VAT tax declaration is required for enterprises and business individuals engaged in the sales or import of goods, provision of processing, repairs and replacement services within the territory of China. Value added tax is a kind of turnover tax imposed on the additional value of goods in various links from commodity production to circulation. The tax declaration is based on the sales amount, namely, all money received from purchasers by taxpayers selling the goods or providing the taxable services.
Supplies Subject to Chinese VAT
China levies VAT on a broad range of goods and services.
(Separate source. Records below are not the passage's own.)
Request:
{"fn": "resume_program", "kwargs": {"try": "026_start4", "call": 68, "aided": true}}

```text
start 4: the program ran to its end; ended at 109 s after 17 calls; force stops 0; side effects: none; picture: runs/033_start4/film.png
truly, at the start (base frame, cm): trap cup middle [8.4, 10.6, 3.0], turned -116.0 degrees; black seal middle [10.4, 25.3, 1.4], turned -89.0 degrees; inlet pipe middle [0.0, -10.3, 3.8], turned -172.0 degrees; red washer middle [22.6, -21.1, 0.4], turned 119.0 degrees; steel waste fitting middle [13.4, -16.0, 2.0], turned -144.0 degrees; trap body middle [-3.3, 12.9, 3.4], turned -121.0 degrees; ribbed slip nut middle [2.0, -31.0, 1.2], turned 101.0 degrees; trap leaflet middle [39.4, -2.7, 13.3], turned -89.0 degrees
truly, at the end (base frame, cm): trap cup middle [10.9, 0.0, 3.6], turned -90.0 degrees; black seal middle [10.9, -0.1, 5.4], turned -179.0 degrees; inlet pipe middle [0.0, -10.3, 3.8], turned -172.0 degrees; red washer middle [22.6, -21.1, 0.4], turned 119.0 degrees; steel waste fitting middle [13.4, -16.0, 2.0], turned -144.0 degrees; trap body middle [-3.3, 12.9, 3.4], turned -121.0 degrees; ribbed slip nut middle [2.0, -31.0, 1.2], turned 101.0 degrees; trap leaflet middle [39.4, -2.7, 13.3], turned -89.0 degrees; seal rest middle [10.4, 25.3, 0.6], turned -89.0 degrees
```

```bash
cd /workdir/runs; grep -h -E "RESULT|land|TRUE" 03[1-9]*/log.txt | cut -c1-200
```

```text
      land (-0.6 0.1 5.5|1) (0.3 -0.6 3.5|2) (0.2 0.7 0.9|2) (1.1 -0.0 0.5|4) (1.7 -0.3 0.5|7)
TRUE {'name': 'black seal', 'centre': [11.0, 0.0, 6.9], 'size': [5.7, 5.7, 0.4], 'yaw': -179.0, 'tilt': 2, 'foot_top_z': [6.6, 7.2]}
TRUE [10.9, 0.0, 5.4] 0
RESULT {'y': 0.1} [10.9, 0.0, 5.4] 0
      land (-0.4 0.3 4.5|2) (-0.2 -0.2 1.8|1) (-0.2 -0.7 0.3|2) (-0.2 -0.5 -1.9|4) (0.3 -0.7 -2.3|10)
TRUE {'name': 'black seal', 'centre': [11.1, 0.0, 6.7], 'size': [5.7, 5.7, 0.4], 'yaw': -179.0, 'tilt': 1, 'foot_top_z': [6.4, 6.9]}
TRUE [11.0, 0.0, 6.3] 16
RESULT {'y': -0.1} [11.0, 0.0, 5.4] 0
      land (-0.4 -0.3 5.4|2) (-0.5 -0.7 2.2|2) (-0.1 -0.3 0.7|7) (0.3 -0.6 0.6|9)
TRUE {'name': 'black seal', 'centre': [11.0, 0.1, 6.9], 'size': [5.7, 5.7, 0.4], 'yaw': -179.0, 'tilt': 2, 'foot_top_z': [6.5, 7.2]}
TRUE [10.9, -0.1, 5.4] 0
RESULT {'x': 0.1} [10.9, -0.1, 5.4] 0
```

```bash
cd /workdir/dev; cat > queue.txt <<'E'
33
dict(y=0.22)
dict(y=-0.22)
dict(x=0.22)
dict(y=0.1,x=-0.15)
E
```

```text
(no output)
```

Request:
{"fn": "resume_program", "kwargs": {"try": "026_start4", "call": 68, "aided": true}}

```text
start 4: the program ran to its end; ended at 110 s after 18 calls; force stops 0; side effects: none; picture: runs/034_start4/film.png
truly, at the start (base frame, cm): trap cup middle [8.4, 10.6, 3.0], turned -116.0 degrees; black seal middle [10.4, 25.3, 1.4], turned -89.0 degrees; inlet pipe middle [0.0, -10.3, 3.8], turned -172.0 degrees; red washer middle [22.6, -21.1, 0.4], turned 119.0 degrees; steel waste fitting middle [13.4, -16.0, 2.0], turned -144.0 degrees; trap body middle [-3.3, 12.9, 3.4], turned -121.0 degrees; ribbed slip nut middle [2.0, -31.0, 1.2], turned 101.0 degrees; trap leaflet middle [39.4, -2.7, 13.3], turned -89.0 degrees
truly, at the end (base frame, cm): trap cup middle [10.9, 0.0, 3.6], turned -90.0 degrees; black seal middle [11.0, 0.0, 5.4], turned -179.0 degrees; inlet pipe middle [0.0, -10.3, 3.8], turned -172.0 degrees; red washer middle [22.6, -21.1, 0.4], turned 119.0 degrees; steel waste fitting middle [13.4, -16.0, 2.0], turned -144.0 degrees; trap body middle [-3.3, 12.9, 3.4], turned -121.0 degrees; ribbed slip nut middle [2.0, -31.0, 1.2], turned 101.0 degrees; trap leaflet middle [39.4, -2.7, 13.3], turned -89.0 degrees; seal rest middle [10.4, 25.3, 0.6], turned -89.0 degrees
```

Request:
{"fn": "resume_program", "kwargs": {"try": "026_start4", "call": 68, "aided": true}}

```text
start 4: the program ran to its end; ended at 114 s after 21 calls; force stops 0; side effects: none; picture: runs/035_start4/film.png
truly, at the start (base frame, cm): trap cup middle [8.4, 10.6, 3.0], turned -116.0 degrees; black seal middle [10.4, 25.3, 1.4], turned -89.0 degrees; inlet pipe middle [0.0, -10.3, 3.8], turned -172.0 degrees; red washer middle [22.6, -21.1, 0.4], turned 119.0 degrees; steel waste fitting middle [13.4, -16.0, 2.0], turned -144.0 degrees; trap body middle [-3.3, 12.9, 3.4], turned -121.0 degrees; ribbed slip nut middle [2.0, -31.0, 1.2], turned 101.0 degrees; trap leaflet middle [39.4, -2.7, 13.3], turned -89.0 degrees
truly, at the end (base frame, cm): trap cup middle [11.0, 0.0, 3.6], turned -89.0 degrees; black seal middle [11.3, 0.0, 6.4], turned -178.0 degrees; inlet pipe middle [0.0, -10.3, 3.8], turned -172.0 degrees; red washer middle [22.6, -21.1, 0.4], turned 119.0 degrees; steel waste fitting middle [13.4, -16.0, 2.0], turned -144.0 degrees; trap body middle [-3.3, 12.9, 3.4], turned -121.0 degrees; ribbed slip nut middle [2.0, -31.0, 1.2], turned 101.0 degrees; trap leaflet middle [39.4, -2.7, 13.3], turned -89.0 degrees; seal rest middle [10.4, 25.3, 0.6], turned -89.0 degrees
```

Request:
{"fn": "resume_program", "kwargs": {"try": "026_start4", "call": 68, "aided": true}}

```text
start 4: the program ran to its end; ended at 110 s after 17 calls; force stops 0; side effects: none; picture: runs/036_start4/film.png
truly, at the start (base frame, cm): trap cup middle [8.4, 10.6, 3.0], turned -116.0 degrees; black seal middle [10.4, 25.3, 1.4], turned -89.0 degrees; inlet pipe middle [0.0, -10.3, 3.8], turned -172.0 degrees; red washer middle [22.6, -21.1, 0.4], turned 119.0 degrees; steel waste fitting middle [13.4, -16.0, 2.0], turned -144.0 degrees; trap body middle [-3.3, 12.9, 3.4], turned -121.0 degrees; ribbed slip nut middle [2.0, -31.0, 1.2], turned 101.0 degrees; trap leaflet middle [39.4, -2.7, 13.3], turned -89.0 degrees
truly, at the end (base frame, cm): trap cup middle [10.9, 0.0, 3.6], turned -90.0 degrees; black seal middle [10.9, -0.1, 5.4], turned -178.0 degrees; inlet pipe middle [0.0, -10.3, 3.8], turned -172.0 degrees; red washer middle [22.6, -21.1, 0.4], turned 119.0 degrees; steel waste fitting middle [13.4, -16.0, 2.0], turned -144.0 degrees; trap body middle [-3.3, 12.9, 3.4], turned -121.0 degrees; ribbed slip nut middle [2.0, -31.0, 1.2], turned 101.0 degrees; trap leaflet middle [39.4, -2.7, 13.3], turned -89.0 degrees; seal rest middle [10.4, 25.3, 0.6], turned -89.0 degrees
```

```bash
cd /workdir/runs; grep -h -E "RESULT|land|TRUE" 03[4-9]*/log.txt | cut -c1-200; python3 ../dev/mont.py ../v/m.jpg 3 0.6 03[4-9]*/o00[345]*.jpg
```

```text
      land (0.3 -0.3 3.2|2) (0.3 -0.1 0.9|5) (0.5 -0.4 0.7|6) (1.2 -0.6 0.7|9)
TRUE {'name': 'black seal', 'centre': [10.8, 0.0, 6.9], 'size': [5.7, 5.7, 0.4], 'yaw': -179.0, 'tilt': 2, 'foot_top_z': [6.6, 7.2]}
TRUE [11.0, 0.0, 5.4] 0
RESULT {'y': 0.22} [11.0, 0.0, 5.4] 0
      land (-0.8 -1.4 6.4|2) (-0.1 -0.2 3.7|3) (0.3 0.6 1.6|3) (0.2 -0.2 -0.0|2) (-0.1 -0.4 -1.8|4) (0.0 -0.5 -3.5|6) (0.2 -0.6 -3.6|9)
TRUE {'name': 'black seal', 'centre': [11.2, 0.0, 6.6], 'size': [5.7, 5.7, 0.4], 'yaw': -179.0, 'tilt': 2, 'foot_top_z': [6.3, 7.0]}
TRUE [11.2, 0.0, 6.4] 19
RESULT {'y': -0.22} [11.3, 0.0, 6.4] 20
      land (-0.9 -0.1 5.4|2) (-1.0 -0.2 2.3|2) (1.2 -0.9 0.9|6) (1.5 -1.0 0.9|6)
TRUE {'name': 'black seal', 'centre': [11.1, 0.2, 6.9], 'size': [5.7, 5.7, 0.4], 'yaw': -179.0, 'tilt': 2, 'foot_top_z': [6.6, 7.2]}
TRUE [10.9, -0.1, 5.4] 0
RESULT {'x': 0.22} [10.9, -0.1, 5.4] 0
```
This includes imports; however exports are exempt. Unusually, most financial services are liable to VAT, including deposit account interest. Also, sales of residential property between consumers is subject to VAT, unlike in most other countries. VAT is only applicable in mainland China. The Special Administrative Regions of Hong Kong and Macau are excluded.
Categories of Taxpayer
Under the VAT, taxpayers fall into one of two categories based on their annual taxable sales amount: general taxpayers or small-scale taxpayers. Taxpayers with annual taxable sales exceeding the annual sales ceiling set for small-scale taxpayers must apply for general taxpayer status. The sales ceilings are:
(1) RMB 500,000 for industrial taxpayers (i.e., enterprises primarily engaged in the manufacture of goods or provision of taxable services);
(2) RMB 800,000 for commercial taxpayers (i.e., enterprises engaged in the wholesale or retail of goods); and,
(3) RMB 5 million for VAT reform taxpayers.
Small-scale taxpayers are subject to a lower 3% uniform VAT rate; general taxpayers are subject to rates ranging from 6%-17%. However, small-scale taxpayers cannot credit input VAT from output VAT, nor are they entitled to VAT export exemptions and refunds.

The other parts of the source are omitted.